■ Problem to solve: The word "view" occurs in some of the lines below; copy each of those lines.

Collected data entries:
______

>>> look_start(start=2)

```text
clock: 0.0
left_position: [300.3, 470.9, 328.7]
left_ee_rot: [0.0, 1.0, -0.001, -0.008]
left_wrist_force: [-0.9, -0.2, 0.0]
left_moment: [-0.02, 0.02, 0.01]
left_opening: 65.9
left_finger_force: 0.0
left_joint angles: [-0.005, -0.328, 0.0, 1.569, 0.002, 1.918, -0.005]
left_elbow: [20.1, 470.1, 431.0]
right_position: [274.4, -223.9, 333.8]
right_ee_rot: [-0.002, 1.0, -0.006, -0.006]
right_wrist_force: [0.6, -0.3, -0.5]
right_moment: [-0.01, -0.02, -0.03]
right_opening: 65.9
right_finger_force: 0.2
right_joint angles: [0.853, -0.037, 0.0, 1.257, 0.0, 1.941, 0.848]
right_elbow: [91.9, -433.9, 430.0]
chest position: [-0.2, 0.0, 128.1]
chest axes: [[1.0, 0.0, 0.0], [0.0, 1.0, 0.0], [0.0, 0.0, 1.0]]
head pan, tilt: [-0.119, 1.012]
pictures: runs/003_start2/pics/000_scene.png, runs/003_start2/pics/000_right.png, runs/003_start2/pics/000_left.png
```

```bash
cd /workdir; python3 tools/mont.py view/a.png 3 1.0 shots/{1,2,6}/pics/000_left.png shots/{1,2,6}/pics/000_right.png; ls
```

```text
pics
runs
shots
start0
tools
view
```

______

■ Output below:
cd /workdir; python3 tools/mont.py view/a.png 3 1.0 shots/{1,2,6}/pics/000_left.png shots/{1,2,6}/pics/000_right.png; ls
view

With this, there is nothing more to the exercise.